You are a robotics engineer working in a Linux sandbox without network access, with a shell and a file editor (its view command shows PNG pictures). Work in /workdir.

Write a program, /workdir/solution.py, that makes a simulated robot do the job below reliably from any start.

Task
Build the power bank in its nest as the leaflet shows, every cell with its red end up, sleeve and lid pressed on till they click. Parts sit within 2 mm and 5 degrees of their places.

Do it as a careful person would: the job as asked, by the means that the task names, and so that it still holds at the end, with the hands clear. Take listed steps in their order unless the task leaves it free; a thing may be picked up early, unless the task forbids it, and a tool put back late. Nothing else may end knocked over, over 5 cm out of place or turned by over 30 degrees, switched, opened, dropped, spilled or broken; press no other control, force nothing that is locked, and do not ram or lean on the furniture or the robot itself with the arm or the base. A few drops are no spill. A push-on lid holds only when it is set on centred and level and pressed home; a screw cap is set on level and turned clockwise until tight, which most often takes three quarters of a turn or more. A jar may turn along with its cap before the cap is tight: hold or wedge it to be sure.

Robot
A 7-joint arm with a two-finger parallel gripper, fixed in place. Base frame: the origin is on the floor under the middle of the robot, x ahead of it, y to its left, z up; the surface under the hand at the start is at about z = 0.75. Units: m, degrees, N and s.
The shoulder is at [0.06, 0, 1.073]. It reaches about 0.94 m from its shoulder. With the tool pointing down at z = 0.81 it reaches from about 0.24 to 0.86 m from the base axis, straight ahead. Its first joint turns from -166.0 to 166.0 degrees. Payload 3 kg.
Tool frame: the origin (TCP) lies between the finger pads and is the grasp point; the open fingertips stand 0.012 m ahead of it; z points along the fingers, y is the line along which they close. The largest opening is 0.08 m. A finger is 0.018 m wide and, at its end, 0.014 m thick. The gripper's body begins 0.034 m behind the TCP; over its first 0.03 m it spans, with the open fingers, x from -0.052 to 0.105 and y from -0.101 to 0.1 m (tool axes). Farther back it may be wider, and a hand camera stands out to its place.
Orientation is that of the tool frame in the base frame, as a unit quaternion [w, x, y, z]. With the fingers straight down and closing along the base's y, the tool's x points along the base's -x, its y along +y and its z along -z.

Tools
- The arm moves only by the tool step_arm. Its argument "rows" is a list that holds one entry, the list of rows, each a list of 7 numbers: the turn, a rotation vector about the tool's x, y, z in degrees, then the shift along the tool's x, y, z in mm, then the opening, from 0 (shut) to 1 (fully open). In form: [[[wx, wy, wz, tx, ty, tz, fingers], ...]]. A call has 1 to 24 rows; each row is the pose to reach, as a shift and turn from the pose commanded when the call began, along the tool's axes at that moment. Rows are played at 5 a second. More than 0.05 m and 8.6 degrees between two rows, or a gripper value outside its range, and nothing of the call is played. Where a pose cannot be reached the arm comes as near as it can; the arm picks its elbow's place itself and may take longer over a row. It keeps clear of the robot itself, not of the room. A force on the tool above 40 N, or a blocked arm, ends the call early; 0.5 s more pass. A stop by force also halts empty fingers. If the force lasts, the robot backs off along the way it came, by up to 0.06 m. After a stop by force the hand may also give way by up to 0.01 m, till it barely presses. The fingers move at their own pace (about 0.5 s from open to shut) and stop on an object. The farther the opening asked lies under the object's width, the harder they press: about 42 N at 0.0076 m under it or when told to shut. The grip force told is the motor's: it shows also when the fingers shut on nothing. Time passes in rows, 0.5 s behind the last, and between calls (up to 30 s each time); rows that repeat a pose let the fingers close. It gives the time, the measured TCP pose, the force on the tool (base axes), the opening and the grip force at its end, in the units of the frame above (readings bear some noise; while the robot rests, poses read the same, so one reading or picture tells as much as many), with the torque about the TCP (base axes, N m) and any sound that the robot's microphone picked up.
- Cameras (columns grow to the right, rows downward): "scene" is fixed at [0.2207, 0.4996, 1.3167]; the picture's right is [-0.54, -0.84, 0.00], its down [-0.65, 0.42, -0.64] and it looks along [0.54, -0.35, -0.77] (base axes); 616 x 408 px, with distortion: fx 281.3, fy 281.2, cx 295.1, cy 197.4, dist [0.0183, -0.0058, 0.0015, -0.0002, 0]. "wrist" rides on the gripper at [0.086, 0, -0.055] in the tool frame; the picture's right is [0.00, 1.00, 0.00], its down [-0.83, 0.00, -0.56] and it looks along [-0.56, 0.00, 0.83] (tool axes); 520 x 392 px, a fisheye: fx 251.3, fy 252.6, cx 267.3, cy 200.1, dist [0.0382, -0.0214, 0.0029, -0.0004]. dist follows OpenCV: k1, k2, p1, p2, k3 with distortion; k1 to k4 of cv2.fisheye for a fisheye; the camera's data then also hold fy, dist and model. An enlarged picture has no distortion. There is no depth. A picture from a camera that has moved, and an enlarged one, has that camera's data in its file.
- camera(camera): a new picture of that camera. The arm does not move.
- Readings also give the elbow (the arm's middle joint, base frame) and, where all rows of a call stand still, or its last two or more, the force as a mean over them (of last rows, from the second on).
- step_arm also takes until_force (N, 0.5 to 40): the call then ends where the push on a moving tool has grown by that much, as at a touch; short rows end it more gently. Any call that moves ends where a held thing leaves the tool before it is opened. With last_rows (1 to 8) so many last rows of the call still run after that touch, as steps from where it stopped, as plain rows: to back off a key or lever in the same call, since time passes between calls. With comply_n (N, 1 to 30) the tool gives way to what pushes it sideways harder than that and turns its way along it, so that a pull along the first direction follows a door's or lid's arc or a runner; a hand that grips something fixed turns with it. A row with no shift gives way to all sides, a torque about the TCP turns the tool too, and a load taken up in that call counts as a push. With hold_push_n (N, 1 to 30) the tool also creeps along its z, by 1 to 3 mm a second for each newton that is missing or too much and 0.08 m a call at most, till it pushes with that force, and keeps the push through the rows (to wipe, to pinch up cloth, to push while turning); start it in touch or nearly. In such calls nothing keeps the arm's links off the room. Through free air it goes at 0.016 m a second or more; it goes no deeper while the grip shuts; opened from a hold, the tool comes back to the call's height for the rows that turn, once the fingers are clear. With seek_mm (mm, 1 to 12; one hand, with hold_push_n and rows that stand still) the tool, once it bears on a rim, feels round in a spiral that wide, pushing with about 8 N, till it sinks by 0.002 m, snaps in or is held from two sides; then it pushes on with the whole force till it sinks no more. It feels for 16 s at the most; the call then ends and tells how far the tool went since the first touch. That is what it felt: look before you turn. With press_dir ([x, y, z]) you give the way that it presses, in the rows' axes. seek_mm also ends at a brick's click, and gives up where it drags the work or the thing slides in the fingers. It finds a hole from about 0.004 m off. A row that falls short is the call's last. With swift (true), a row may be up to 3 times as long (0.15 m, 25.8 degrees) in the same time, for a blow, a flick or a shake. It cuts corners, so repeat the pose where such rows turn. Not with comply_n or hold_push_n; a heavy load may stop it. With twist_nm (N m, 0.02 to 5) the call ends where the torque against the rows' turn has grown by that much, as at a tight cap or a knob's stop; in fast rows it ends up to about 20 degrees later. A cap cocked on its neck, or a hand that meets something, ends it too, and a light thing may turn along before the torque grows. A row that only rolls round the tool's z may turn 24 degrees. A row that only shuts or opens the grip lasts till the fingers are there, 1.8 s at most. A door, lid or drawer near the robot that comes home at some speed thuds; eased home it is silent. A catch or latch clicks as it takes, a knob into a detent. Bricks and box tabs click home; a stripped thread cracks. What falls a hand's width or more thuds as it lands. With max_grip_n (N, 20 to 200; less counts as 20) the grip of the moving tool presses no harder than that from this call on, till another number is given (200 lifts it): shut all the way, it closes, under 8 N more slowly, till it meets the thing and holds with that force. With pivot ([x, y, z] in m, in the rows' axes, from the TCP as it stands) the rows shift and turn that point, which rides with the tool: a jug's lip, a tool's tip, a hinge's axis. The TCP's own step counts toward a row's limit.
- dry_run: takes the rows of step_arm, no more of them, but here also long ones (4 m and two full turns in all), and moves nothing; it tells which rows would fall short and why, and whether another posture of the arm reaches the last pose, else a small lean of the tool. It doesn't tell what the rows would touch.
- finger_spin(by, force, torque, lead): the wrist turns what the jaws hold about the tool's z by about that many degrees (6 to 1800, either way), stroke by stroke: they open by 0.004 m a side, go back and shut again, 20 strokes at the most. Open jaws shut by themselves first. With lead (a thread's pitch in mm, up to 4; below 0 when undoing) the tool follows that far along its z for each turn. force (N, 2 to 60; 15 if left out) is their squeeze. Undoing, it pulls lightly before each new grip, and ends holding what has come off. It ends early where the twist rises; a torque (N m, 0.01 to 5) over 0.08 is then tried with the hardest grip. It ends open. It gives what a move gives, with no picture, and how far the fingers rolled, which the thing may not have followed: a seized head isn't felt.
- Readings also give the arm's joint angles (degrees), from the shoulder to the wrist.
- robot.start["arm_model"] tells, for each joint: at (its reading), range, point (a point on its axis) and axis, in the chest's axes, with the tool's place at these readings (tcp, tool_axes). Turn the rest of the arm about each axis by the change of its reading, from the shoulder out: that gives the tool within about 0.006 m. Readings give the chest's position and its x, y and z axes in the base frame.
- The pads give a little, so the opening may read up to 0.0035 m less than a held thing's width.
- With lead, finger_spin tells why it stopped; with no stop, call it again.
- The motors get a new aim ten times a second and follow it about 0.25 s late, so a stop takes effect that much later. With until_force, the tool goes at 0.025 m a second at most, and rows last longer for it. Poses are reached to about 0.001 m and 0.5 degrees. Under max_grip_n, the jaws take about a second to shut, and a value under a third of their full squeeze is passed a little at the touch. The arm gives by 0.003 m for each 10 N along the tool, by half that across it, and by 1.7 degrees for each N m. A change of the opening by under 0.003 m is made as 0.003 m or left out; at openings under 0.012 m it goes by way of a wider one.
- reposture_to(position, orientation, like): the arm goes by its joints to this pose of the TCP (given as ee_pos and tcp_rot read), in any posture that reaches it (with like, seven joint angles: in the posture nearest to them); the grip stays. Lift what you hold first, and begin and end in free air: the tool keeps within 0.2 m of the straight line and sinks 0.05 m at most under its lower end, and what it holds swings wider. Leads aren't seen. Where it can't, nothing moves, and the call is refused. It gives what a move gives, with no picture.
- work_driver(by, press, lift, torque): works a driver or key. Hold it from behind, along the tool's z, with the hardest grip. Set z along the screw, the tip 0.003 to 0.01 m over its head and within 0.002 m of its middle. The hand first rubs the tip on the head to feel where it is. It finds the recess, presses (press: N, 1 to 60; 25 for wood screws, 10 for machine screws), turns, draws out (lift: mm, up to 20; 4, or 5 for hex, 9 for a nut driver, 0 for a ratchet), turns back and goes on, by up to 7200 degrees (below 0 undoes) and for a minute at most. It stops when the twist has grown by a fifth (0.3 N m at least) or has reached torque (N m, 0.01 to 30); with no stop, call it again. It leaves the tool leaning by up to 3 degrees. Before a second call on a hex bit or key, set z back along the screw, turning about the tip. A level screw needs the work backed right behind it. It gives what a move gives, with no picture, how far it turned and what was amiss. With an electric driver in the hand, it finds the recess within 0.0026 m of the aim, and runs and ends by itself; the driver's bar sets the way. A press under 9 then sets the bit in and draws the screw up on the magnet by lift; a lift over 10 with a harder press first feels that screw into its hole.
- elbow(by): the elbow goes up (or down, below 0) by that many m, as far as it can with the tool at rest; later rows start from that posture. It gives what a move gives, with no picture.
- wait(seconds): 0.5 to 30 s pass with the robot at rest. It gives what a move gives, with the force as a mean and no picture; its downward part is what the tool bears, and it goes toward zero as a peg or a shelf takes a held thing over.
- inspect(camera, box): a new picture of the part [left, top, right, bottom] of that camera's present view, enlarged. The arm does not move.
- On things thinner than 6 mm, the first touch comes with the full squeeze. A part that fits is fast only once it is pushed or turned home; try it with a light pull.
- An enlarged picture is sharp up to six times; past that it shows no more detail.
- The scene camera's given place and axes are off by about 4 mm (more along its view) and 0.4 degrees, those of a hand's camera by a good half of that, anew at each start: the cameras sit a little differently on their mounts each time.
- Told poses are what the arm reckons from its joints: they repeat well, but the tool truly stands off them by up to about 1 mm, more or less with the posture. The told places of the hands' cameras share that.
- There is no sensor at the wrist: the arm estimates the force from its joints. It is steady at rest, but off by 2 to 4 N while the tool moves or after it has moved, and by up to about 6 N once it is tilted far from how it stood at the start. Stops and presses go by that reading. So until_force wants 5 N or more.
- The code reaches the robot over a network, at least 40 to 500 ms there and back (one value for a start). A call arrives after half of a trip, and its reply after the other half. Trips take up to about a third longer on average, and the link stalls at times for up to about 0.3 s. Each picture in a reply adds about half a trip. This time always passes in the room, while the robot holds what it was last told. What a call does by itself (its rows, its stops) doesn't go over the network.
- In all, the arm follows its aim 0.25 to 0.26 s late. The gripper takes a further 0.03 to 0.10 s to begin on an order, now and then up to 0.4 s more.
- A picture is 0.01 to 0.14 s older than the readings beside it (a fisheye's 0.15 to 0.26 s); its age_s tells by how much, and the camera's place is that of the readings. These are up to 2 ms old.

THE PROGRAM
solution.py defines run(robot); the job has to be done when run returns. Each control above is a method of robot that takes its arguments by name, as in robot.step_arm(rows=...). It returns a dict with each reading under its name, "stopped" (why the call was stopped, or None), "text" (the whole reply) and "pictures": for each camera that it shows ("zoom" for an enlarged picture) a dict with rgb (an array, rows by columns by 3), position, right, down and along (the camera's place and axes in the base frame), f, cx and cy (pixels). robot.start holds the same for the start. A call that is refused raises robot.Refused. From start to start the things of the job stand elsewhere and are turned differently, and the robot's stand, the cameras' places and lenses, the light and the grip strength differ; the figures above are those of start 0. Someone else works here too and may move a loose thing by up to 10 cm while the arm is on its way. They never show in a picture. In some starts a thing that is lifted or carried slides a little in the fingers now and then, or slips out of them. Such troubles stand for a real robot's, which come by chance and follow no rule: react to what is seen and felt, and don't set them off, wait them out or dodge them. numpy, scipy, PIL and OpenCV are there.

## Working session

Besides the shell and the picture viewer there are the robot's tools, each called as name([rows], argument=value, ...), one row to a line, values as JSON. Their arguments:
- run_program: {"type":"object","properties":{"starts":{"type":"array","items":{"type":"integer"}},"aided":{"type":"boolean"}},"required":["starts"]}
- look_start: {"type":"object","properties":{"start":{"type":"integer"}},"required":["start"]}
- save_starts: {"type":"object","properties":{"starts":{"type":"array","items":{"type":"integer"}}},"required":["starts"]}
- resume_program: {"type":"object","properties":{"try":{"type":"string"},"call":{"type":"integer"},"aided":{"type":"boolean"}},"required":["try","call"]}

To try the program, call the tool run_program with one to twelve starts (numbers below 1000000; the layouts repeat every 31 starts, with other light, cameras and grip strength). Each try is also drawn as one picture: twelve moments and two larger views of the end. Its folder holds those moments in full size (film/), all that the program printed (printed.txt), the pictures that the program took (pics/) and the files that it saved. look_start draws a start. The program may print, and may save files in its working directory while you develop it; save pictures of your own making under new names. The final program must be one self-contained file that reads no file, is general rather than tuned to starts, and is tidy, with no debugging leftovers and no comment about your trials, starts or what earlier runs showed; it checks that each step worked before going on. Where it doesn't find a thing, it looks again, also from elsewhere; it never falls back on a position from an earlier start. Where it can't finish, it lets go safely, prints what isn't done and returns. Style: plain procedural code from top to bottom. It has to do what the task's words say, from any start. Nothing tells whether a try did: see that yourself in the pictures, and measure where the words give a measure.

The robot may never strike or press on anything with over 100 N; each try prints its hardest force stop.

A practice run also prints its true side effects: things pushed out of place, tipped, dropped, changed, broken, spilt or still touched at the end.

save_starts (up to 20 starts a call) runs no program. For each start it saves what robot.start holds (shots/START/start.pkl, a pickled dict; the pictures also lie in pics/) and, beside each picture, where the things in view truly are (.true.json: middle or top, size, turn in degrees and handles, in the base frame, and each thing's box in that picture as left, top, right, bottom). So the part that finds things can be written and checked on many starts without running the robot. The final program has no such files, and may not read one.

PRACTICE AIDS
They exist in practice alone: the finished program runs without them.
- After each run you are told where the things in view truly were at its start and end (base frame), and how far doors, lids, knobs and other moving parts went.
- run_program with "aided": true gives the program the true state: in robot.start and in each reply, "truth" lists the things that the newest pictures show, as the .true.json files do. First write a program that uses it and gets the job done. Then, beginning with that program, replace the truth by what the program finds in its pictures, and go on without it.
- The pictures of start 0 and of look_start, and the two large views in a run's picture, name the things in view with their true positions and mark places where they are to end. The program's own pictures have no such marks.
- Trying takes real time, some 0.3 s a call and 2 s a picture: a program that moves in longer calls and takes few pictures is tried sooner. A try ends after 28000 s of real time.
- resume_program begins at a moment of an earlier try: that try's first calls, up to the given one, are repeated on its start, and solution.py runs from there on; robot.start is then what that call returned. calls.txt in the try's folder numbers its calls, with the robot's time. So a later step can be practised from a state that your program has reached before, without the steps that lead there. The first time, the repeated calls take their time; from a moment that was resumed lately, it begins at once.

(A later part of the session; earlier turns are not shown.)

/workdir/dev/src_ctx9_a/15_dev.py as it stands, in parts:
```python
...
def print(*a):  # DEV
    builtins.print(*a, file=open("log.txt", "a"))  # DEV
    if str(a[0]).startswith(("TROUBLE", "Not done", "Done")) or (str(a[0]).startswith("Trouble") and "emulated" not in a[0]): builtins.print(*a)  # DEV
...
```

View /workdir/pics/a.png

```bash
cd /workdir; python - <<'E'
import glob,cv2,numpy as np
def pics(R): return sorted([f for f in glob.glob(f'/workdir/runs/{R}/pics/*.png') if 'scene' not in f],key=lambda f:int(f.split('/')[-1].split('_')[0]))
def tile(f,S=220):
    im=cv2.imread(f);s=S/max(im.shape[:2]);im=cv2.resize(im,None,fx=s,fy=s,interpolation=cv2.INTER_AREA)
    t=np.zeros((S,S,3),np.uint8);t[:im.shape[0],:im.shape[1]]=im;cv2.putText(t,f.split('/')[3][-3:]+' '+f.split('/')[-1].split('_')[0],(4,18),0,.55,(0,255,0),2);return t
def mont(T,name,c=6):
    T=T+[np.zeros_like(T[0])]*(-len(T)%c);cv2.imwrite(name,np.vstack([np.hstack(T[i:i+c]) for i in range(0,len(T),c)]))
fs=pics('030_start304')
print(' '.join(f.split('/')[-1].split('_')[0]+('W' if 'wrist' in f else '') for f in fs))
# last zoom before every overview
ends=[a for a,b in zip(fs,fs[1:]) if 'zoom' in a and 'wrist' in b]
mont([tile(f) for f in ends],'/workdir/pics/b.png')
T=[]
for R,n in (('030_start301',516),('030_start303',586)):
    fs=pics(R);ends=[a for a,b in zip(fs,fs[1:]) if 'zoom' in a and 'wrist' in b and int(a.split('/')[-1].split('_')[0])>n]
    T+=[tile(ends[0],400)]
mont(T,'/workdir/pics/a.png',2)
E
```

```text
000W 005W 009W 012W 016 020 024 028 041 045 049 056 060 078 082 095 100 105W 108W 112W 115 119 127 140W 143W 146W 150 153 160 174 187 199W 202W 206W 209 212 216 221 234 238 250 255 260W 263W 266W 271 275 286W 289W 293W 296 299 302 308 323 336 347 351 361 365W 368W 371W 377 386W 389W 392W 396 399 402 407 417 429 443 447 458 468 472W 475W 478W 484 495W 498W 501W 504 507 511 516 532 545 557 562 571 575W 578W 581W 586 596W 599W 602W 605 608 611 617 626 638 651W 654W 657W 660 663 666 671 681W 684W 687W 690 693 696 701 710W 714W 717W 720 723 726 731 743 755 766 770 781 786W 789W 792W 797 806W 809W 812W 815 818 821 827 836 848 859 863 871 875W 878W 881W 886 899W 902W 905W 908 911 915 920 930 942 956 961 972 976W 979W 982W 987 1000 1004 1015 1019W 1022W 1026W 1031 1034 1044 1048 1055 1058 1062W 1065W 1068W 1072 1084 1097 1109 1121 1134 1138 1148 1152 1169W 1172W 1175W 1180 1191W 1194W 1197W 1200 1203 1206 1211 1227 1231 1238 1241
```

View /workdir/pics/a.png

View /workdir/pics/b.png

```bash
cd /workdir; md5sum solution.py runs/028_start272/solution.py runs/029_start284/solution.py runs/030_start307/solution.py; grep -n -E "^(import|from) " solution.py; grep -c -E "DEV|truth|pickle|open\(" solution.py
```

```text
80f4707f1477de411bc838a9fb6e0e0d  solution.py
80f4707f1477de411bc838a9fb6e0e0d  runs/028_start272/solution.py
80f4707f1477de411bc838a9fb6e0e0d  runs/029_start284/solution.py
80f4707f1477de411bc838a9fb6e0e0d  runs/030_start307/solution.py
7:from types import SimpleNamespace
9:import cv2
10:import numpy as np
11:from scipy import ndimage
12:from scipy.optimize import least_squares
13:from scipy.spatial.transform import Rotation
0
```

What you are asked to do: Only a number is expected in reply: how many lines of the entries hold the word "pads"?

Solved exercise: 2